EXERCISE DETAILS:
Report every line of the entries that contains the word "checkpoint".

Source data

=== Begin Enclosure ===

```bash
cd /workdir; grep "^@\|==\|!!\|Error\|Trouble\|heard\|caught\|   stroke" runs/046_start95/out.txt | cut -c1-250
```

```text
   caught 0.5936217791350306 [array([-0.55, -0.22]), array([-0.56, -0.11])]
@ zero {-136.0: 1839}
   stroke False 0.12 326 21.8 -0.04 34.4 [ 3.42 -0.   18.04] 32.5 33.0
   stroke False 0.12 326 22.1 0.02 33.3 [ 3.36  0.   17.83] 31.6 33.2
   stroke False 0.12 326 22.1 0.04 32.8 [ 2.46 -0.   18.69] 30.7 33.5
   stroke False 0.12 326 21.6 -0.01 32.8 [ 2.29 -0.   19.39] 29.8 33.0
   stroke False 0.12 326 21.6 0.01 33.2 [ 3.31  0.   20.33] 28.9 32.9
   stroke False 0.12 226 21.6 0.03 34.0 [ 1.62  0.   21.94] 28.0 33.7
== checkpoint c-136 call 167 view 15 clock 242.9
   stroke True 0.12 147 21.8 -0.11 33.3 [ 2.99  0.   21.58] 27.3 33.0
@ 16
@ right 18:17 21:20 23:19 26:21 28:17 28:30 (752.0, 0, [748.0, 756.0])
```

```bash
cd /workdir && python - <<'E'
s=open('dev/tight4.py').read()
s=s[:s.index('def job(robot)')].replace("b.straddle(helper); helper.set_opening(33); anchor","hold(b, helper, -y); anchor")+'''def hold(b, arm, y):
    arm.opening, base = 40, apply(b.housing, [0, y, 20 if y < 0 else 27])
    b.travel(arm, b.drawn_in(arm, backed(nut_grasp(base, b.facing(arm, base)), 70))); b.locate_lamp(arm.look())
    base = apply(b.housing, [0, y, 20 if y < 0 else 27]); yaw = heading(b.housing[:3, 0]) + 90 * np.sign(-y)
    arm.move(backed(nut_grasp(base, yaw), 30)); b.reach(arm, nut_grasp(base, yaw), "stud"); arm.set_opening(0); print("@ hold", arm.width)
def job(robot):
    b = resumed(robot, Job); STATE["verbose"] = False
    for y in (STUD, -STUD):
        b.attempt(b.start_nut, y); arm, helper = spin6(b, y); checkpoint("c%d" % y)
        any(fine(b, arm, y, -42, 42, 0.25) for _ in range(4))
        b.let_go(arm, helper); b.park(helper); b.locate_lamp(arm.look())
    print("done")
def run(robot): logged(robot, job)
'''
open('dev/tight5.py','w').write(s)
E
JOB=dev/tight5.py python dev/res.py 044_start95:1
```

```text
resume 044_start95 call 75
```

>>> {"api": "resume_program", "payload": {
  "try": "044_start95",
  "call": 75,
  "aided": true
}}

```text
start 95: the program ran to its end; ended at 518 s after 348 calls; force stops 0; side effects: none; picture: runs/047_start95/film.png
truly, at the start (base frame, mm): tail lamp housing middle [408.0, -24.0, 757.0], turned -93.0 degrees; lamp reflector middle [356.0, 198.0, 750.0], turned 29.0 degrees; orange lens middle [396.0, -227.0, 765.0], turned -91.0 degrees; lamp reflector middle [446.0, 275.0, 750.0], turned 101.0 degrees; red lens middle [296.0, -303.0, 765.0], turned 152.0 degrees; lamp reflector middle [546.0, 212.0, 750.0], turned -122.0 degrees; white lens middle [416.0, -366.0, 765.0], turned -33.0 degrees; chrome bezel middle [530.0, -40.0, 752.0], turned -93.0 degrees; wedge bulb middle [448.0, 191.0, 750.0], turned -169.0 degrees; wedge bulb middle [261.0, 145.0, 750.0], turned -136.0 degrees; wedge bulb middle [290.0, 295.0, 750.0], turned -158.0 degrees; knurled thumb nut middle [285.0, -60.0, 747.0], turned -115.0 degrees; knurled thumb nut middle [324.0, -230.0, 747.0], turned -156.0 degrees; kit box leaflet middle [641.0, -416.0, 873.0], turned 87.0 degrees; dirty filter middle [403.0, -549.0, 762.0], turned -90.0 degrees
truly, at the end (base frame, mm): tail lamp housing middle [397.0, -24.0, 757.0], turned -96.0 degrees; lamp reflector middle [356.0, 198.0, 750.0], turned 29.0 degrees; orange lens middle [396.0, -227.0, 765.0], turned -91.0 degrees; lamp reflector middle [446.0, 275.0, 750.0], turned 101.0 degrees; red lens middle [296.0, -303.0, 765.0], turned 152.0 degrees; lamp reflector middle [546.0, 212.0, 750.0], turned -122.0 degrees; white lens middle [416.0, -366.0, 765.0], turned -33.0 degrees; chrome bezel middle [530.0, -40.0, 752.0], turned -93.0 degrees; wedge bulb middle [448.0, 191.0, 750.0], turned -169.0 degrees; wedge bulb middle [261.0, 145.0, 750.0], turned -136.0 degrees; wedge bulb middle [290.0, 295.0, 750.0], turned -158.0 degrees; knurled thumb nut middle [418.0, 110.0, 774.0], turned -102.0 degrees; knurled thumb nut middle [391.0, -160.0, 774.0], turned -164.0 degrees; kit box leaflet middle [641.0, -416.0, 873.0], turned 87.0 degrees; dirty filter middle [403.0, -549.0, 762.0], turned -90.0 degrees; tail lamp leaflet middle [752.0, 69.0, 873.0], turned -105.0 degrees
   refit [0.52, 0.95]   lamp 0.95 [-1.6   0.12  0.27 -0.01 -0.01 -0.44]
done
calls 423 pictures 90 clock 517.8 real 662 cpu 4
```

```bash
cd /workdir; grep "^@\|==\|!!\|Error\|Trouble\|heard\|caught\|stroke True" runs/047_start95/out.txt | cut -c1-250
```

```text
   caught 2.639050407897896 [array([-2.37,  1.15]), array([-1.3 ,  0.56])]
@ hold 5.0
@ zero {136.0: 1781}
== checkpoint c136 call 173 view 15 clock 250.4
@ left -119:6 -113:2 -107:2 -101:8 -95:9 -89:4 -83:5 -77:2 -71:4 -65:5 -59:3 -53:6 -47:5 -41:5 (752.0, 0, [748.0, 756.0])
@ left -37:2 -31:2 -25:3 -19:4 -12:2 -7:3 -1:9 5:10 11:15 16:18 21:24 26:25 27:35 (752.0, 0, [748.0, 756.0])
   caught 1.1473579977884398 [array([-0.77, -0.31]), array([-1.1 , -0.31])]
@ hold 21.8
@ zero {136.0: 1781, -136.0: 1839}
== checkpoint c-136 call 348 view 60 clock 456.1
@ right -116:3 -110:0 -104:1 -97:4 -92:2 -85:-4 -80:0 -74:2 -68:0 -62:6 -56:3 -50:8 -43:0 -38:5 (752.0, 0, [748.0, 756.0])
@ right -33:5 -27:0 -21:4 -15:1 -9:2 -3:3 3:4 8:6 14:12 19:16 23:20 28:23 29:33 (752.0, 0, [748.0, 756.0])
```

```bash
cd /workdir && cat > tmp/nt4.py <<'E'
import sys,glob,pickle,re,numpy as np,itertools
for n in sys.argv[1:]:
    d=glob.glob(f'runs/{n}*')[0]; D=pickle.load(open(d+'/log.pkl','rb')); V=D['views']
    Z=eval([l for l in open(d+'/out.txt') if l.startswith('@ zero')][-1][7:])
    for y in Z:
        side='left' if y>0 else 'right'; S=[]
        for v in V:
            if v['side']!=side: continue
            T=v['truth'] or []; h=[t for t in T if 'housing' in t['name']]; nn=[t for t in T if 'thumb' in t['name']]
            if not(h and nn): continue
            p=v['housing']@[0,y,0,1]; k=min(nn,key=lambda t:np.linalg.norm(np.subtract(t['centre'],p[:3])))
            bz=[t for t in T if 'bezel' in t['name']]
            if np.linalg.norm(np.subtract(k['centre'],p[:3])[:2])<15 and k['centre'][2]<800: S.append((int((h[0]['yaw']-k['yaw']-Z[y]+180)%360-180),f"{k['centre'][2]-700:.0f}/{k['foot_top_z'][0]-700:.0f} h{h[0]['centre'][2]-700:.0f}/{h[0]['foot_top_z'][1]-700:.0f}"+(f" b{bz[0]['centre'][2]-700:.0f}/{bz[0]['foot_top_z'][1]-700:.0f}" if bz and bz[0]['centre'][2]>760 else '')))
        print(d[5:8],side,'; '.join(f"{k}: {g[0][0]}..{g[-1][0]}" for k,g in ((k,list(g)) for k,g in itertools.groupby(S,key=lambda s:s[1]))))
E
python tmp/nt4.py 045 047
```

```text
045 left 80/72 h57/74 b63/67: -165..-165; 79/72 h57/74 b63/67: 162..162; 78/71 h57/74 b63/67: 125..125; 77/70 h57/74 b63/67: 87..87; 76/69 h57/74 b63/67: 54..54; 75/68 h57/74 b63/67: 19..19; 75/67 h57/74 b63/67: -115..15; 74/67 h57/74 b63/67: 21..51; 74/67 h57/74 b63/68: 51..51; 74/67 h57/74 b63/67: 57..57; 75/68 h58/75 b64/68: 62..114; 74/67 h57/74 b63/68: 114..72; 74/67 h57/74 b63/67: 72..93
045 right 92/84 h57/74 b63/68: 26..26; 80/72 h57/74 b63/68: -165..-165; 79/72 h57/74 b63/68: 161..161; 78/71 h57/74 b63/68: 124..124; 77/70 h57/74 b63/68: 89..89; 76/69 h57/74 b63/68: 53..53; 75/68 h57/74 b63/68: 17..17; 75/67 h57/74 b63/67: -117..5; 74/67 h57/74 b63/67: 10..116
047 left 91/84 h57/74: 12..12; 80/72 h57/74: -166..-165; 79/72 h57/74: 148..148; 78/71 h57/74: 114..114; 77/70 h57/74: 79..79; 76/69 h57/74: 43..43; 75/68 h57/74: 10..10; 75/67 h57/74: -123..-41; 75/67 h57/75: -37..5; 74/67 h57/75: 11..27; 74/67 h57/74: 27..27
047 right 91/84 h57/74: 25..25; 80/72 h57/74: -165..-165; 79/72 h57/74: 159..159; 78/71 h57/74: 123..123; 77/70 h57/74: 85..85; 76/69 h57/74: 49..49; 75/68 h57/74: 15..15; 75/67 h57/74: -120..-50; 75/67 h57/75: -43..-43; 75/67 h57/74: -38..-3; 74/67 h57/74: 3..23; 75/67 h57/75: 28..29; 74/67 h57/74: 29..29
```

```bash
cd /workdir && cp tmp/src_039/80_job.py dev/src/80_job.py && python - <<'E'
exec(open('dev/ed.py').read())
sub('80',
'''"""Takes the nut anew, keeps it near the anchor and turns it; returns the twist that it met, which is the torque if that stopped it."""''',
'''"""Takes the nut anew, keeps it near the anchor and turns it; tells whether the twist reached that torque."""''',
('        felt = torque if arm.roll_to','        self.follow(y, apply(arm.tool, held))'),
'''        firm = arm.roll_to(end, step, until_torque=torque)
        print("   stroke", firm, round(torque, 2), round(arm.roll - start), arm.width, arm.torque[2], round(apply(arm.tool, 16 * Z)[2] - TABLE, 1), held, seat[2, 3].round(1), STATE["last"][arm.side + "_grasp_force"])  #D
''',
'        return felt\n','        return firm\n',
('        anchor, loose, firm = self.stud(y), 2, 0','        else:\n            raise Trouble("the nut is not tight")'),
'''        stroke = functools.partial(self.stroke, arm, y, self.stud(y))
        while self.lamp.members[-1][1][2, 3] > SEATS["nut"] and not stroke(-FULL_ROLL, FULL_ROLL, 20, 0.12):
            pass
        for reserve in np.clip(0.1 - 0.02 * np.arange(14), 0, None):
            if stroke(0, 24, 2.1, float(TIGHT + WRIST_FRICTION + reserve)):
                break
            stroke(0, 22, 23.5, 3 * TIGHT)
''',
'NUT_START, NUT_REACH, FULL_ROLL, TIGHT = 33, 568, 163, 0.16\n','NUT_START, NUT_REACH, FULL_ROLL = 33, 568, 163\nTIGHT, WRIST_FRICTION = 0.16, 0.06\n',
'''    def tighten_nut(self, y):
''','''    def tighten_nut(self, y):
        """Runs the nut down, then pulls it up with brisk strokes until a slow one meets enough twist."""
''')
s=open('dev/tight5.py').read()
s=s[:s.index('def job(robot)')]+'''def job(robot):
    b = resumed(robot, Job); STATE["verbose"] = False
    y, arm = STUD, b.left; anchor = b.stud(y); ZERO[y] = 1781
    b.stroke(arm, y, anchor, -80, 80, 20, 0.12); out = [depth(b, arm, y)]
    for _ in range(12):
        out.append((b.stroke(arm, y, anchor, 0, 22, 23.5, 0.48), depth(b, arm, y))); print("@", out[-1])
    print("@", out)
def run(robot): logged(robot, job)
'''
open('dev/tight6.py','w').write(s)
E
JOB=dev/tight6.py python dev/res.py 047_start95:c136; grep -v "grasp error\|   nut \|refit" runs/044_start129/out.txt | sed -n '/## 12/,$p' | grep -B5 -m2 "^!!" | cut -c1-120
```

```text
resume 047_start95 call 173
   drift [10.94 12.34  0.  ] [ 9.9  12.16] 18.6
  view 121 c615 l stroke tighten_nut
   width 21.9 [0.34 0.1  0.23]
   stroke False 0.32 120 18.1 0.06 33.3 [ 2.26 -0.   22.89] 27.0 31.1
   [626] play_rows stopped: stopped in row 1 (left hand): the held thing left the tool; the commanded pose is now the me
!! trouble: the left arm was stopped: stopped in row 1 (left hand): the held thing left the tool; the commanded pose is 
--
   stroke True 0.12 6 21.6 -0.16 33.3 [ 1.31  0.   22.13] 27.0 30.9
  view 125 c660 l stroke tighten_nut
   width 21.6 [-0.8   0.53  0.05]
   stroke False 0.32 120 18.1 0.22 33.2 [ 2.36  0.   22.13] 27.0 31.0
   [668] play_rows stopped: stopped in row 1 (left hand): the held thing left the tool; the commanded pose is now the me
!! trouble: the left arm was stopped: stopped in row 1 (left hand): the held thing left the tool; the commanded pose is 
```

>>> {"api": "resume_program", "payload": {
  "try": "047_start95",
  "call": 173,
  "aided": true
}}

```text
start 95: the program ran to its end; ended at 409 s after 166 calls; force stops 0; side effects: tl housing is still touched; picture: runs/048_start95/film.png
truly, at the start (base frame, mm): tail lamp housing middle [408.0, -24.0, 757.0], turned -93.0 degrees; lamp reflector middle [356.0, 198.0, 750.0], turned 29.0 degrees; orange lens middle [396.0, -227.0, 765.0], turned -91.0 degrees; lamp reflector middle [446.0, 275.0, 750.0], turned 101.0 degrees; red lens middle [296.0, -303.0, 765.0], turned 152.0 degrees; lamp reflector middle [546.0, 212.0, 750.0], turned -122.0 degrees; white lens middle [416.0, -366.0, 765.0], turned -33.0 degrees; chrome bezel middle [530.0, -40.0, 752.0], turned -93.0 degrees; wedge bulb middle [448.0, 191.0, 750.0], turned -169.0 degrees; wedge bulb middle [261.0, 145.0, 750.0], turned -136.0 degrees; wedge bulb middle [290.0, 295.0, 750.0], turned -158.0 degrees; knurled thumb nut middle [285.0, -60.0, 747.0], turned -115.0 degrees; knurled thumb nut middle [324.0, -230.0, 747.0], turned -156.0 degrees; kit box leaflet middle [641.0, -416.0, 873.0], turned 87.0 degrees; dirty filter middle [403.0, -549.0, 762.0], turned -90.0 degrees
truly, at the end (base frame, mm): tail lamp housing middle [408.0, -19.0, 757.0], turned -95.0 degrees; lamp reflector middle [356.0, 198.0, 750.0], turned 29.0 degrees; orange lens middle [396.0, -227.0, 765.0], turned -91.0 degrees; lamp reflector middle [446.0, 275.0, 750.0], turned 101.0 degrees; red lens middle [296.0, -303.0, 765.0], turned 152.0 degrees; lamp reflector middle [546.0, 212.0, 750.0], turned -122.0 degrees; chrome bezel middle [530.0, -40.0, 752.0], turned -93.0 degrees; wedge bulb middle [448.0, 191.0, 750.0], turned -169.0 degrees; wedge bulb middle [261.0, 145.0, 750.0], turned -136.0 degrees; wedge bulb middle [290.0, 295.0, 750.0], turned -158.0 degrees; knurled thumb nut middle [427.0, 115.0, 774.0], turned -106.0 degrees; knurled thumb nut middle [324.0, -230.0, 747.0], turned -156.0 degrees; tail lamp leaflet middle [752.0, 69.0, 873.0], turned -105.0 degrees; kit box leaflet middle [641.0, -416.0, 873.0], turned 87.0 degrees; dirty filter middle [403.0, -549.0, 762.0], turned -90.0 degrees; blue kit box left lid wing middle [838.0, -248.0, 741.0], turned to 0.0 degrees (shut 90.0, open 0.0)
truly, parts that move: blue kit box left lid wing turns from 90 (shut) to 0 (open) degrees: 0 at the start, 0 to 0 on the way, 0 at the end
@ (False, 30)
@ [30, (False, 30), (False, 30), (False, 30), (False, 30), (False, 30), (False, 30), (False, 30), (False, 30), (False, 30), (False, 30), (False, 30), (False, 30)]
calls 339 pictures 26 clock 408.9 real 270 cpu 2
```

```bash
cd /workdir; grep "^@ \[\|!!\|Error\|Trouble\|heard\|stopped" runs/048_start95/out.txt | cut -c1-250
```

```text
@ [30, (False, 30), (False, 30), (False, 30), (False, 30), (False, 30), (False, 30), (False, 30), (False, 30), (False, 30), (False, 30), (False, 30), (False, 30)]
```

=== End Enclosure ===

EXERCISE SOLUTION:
== checkpoint c-136 call 167 view 15 clock 242.9
        b.attempt(b.start_nut, y); arm, helper = spin6(b, y); checkpoint("c%d" % y)
== checkpoint c136 call 173 view 15 clock 250.4
== checkpoint c-136 call 348 view 60 clock 456.1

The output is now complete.